I can imagine a lyric from a country song about Don’t Come Knocking, the new film by Wim Wenders: “Hollywood will just go on faking it/And you and I, we’ll just keep on taking it.” There is a bitter, ironic beauty to the mastery with which Wenders employs the stunning visuals and narrative hopefulness of the Western genre, all the while juxtaposing it to the cruelty and dysfunction of modern life.
The best way to get a handle on Wenders’ sprawling Don’t Come Knocking is by comparing it to another Wenders film, the seminal 1984 Paris, Texas. Both films were written in collaboration with American playwright Sam Shepard, who also stars in this one, and the two films cover similar ground both thematically and cinematically.
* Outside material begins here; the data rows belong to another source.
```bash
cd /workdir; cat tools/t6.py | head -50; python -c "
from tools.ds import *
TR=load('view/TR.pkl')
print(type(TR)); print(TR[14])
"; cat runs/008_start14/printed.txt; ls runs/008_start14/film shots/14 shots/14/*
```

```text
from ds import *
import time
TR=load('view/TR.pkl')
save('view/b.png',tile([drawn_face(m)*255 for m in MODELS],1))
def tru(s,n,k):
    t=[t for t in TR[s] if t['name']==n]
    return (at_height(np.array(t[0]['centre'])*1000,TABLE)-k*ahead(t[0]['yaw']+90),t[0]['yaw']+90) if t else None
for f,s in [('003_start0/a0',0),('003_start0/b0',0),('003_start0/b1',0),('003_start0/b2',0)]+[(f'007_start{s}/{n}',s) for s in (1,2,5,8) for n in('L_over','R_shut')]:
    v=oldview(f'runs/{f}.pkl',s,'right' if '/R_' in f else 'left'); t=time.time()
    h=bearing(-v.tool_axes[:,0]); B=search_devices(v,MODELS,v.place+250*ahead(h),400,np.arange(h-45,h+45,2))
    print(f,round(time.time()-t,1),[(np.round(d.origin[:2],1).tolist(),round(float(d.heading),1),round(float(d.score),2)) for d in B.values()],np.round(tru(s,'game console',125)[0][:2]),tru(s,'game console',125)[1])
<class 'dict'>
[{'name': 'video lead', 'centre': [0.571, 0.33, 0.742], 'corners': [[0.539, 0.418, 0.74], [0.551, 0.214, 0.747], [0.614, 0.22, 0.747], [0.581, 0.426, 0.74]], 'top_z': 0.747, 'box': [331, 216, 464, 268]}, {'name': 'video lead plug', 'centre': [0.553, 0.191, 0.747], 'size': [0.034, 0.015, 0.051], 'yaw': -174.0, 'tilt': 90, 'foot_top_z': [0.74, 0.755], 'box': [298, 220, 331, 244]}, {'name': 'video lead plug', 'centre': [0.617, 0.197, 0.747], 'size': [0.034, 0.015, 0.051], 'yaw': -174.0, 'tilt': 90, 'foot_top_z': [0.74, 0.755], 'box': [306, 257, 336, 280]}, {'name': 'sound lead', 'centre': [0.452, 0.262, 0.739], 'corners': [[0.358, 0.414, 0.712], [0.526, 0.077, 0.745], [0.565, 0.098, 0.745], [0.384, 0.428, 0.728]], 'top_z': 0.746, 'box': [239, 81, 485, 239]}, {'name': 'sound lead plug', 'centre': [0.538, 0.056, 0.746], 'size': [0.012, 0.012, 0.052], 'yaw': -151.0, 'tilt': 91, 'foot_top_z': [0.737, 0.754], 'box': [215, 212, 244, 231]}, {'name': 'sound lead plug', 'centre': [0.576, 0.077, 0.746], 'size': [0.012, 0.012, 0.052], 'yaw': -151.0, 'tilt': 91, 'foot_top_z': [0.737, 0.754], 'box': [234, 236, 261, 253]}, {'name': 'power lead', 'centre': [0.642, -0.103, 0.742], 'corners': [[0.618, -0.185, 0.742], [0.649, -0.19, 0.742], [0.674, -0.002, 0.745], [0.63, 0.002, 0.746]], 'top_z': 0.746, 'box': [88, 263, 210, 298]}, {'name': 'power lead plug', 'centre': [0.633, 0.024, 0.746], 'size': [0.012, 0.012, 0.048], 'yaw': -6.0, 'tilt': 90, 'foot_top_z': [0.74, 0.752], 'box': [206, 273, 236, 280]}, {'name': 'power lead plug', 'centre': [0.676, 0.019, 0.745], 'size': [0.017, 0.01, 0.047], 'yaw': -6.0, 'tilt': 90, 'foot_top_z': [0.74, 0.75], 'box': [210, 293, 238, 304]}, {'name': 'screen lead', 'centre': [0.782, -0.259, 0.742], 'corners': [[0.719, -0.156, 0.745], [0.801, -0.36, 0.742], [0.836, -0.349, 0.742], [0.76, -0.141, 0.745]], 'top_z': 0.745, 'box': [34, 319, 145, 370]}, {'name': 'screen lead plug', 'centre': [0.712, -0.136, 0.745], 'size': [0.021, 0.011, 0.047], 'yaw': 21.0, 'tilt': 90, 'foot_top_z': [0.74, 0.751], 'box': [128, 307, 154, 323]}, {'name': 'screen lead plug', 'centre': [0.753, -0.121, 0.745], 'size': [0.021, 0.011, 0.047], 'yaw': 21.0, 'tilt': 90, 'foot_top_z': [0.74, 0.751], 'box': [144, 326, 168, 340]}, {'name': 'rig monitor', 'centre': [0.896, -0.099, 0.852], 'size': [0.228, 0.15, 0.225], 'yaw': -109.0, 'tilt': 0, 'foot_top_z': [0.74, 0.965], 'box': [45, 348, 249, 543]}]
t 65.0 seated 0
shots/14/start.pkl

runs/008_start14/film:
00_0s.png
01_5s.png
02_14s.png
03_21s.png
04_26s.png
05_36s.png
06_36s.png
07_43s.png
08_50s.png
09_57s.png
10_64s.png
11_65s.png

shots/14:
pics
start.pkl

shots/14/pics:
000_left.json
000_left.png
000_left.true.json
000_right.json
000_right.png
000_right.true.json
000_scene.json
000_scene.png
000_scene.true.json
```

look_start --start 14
The films focus on the return of a father figure — in the new film’s case, an over-the-hill actor named Howard Spence (Shepard) who is estranged from his family and to a large degree from his own past. In Paris, Texas, Wenders gave us a protagonist who could have wandered out of a Western film; here he gives us Howard, who has literally just escaped on horseback from the set of his latest production.
Martin Scorsese once said that film fills the spiritual need of people to share a common memory. What gives the Wenders/Shepard collaborations their energy is that they begin in a condition of near amnesia. As the estranged characters struggle to reconcile with their long separation, cinema itself functions as a form of memory. In Paris, Texas, it was home footage that tied the characters together. Here the vestiges of Howard’s movie stardom serve that purpose, while Wenders uses the landscape of the American Southwest as a tool to comment on the struggle to maintain that reunion.
The dialogue and plot both draw heavily on absurdist theater, which is a powerful but dangerous technique. The exchanges among the film’s experienced actors — Shepard, Jessica Lange as his wife, and the phenomenal Tim Roth as the studio Pinkerton — work in conjunction with the film’s stilted narrative in a weird, wonderful way. When the same kind of dialogue is delivered by Howard’s son Earl (Gabriel Mann), on the other hand, it is almost unbearable.
This film is not quite as strong as Paris, Texas. But this is a profound work, principally for the way in which Wenders wields the Western as double-edged sword. Here genre is a lens and a mask, a tool through which the filmmaker can comment and behind which the characters can hide. Sadly, the characters’ awareness of their roles makes it harder to be simultaneously enthralled by Don’t Come Knocking‘s layered commentary and immersed in these characters’ struggles as well.